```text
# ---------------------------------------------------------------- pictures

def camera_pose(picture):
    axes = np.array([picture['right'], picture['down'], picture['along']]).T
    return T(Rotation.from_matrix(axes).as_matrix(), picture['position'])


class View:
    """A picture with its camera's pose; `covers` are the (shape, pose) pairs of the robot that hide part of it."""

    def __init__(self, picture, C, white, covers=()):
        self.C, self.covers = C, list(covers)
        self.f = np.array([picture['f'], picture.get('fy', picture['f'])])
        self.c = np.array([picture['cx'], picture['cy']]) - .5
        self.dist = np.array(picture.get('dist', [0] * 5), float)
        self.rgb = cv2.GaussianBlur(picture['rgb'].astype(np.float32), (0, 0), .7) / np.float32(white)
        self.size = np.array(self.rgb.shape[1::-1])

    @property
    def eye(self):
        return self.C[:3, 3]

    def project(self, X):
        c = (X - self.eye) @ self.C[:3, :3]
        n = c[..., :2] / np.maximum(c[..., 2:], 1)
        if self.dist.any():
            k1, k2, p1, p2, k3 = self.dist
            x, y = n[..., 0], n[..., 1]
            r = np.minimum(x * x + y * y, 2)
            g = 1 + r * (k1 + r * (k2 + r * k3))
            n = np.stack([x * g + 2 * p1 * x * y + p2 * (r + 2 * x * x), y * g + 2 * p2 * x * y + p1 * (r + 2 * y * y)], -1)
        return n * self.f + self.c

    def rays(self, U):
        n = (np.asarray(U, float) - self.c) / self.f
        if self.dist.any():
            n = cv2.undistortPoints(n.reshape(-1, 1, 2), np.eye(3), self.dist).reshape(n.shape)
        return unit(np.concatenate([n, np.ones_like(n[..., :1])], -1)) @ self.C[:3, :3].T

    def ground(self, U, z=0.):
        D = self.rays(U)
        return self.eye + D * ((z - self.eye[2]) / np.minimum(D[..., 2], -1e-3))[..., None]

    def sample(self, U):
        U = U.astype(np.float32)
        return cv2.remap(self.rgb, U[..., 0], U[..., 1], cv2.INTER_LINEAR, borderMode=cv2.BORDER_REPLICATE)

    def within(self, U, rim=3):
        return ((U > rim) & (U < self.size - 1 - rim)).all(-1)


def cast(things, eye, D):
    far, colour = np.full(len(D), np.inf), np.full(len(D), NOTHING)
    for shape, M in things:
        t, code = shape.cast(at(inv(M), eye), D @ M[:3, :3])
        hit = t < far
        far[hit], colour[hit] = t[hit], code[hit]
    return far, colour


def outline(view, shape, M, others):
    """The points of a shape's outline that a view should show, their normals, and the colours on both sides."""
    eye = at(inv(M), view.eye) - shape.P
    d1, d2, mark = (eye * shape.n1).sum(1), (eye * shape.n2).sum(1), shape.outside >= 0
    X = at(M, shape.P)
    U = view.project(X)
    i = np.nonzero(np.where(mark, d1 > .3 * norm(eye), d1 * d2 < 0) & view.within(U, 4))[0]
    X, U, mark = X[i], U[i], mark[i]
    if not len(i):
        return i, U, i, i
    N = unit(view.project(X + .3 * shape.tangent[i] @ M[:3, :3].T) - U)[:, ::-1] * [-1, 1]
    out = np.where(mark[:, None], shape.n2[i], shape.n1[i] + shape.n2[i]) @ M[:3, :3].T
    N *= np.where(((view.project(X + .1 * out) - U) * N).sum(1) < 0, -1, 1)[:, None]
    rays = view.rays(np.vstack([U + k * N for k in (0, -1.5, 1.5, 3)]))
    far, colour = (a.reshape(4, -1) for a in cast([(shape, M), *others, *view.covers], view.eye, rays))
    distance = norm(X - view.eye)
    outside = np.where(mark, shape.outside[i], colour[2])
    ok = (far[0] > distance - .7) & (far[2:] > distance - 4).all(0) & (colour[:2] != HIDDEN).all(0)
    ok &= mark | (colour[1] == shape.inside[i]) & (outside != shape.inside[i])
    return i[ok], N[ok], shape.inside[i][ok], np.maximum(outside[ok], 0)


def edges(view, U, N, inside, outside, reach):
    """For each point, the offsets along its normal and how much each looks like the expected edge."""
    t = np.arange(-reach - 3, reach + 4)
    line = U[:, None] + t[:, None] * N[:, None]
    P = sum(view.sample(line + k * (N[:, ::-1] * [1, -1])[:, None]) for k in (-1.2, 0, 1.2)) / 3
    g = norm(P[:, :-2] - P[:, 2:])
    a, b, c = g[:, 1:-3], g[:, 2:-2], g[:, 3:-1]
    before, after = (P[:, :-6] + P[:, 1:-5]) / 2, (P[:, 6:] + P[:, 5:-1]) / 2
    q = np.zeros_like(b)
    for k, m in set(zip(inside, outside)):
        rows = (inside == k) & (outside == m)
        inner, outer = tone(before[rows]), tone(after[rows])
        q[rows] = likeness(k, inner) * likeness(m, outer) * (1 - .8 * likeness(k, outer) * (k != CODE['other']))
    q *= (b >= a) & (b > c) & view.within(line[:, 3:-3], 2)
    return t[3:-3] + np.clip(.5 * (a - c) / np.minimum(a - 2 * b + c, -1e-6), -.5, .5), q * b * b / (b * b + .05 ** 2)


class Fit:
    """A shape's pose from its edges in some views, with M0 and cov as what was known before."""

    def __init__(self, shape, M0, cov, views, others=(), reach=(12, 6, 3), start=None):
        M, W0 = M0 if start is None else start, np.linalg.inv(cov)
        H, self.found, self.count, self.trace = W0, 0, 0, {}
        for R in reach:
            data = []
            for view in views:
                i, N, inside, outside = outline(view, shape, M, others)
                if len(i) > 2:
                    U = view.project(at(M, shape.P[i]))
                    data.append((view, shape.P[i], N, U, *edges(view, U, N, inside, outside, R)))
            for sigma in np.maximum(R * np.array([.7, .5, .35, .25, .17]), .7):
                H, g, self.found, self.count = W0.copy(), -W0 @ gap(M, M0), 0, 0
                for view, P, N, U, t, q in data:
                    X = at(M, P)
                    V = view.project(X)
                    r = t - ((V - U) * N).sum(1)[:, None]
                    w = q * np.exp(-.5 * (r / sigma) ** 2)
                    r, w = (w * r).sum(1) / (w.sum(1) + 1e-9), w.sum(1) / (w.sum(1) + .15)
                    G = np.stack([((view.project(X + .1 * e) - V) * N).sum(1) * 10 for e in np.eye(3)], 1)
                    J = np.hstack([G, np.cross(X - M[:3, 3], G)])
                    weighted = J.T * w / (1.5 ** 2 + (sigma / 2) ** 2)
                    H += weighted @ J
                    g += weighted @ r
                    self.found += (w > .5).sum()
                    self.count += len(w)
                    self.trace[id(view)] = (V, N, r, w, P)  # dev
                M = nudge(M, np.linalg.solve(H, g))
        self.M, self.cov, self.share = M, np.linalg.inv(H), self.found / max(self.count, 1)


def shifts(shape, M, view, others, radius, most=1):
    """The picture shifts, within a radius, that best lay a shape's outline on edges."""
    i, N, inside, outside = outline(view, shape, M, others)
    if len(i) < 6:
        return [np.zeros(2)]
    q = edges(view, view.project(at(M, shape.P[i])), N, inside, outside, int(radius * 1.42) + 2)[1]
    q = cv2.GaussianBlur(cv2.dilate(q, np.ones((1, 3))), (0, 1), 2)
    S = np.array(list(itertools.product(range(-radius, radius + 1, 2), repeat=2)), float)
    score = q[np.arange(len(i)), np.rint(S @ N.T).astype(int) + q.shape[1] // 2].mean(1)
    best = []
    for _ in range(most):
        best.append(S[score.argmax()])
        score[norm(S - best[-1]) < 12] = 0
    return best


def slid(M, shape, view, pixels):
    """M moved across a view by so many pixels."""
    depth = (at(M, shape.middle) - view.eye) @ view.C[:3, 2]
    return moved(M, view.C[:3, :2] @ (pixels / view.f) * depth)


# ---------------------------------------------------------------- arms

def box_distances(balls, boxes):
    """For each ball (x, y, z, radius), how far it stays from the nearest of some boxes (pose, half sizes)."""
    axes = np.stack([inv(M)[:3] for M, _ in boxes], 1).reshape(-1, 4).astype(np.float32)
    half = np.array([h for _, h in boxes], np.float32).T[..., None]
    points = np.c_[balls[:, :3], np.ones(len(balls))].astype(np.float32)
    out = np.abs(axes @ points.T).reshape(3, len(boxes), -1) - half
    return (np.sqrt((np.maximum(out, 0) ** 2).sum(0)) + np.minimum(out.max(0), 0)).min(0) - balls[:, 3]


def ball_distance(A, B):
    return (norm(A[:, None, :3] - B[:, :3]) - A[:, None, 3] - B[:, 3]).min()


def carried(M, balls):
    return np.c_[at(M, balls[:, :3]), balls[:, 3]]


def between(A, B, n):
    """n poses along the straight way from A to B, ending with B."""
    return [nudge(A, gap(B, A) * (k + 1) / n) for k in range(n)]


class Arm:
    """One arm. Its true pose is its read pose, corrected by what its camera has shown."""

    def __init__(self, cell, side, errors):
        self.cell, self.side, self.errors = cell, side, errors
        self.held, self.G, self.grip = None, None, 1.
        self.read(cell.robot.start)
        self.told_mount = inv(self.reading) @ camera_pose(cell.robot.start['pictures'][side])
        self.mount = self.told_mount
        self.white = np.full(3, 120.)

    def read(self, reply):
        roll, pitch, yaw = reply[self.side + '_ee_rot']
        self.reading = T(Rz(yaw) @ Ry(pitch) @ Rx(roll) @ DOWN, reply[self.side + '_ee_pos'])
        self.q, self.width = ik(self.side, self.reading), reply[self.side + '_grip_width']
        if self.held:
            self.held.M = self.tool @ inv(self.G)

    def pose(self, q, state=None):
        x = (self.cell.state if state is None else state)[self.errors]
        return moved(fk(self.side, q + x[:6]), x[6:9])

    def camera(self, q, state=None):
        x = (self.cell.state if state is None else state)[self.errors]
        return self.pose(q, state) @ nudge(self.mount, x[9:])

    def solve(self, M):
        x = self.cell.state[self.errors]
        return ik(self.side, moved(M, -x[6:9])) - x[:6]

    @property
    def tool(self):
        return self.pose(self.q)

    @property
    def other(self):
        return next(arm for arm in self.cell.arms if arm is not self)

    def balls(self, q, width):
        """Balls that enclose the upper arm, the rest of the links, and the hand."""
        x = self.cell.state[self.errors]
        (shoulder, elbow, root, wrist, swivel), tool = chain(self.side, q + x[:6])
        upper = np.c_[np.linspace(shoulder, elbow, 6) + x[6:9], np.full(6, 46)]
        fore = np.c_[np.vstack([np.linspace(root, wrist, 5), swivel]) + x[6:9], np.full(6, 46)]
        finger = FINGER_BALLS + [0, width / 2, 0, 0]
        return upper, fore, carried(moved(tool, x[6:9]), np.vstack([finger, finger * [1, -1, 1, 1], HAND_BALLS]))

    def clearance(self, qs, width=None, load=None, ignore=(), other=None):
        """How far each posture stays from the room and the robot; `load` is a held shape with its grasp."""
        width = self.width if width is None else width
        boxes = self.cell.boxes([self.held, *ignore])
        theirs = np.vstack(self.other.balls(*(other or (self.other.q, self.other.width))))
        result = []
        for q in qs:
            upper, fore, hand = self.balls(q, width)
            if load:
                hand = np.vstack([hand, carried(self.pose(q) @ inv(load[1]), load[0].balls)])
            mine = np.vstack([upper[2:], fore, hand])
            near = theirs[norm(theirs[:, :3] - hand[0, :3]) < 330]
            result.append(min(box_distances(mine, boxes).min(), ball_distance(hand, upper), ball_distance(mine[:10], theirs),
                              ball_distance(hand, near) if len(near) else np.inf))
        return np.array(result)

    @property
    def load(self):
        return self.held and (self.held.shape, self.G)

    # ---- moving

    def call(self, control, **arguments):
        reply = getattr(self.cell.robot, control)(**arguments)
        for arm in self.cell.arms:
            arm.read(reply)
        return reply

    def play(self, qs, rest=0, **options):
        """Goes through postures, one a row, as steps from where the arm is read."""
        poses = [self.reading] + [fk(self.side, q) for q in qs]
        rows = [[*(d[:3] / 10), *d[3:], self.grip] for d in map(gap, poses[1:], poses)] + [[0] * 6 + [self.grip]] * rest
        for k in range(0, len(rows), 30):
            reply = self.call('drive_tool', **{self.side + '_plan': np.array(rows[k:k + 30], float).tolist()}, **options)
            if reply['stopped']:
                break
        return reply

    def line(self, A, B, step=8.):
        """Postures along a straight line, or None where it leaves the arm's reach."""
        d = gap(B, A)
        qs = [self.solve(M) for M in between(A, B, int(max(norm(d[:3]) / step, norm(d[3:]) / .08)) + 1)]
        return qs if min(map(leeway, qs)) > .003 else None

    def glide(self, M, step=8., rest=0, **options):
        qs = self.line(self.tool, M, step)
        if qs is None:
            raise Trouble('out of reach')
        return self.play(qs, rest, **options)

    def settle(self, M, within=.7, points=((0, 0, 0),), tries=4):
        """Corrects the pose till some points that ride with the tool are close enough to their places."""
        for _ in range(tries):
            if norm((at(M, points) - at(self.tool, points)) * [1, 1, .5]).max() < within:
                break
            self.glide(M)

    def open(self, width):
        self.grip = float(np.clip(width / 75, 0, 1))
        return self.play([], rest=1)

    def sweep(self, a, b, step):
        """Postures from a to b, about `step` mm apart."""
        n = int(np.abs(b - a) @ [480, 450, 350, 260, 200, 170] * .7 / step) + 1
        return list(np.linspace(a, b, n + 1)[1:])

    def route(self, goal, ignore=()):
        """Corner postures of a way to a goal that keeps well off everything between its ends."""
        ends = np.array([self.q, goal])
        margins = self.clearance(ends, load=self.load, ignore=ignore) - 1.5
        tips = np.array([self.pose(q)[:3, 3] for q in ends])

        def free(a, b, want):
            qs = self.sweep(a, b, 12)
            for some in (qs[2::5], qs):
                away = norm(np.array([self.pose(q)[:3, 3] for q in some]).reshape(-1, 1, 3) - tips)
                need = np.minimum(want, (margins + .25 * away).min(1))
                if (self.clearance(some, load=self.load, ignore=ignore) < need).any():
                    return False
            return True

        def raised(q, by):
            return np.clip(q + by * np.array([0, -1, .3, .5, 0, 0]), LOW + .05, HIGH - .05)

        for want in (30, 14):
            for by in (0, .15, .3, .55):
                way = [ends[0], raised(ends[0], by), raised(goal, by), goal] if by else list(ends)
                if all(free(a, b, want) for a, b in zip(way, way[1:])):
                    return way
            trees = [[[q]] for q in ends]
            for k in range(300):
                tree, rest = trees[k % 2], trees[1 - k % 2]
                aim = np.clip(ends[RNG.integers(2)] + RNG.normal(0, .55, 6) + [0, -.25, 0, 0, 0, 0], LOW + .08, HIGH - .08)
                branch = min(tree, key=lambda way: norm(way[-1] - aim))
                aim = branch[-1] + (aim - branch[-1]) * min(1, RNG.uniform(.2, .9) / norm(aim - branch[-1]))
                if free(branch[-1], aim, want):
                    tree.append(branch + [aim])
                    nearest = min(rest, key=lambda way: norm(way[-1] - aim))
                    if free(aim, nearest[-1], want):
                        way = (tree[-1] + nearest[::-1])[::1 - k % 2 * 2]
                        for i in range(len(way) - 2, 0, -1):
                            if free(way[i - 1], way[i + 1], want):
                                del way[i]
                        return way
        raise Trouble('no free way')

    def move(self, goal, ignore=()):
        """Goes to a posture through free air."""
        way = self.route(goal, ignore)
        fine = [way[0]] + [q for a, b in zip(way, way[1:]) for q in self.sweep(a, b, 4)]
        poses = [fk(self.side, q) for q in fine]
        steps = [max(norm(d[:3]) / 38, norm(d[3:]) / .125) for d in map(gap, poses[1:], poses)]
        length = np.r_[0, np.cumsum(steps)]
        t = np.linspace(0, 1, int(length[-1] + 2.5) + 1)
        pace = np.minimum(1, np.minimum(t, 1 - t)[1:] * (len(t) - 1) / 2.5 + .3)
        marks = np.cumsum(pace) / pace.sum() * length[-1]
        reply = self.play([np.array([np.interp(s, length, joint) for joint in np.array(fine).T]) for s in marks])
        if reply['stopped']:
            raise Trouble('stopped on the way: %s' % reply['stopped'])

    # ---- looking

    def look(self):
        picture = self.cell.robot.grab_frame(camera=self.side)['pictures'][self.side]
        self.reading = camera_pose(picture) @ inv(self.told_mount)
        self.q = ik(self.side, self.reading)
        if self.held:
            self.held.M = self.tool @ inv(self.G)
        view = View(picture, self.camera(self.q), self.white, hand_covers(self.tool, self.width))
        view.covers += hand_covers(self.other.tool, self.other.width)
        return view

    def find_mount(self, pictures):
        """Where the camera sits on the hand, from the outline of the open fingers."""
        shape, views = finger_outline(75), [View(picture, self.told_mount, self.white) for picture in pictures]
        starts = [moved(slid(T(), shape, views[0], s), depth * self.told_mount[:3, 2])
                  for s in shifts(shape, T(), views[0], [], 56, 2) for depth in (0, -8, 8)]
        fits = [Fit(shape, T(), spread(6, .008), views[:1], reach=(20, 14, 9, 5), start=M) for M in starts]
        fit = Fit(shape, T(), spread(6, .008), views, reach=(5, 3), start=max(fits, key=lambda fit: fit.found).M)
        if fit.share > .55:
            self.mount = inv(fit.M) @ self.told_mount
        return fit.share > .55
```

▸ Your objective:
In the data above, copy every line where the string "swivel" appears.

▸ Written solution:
        (shoulder, elbow, root, wrist, swivel), tool = chain(self.side, q + x[:6])
        fore = np.c_[np.vstack([np.linspace(root, wrist, 5), swivel]) + x[6:9], np.full(6, 46)]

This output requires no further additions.